We call these “optical double stars”. By the 18th century astronomers were starting
to recognize that many stars that appeared close together really WERE physically orbiting
each other. We call these BINARY stars, to distinguish them from the coincidentally close
together DOUBLE stars. Although the numbers are a little bit uncertain, something like
a third to a half of all stars in the sky are part of a binary or multiple star system. One such binary system is visible to the naked
eye, and has been known for thousands of years. You may have seen it yourself! The star marking
the kink in the handle of the Big Dipper is actually two stars, one called Mizar, and
a fainter one called Alcor. They’re close enough together that you need decent eyesight
to separate them, and they were actually used as an eye test in ancient times. Binary stars almost certainly form together,
near each other in the gas cloud that was their original stellar nursery. Instead of
a single clump collapsing and forming a star, like our Sun, there are two such dense lumps, and
they both collect material until they become true stars. There are lots of different kinds of binary
stars. If the two stars can be seen separately using a telescope they’re called a VISUAL
BINARY. This is kind of a fluid classification; as telescopes get better stars that are closer
together can be resolved. These kinds of stars are fairly common; the
brightest star in the night sky, Sirius, is a visual binary. It’s a luminous blue star
about twice the mass of the Sun orbited by a smaller, much fainter white dwarf. It’s
funny, too: as I mentioned in an earlier episode, white dwarfs can be very hot and energetic,
and emit light at much higher energy than normal stars. When you observe Sirius with
an X-ray telescope, the white dwarf is by far the brighter of the two! Visual binaries are important, because, if
you observe them long enough you might be able to see their orbital motion. If we can
measure their distance from Earth then the actual size and shape of their orbits can
be determined, and in turn — using the math and physics of gravity —this can be used
to find the masses of the stars; the only way we know to get accurate measurements of
stellar masses is when they’re in binaries. And once we know the masses of the stars,
as we saw in Episode 26, we can learn everything else about them: How big they are, how brightly
they shine, and even how long they live. It’s no exaggeration to say that observing binary
stars opened up the new scientific field of astroPHYSICS, applying physics to astronomy…
and that led to us understanding everything we do about the Universe today.
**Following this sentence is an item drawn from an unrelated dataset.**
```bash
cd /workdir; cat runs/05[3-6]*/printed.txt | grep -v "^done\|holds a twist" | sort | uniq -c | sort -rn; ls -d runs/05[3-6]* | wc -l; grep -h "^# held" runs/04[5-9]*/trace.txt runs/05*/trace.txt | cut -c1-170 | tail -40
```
Not bad. Not all binaries are visual binaries, though.
Some stars orbit so closely together that we can’t split them even with our biggest
telescopes. So how do we know they’re binary? Spectroscopy! As the two stars orbit each
other, over time one will appear to be heading toward us while the other circles away, and
vice versa as they switch sides. While we may not see that motion directly, if we take
spectra of their light, breaking it up into individual narrow colors, we can see the Doppler
shift in their spectra. On their merry—go-round path, one undergoes a redshift as it moves
away, and the other has a blue shift as it moves toward us. These kinds of stars are
called SPECTROSCOPIC BINARIES. Remember Mizar and Alcor, the Big Dipper eye
test stars? I said they were a binary system, but I lied. Well, I understated. In even a
small telescope you can see that Mizar is actually a visual binary… but it turns out
that both of those two stars making up Mizar are actually SPECTROSCOPIC binaries, too.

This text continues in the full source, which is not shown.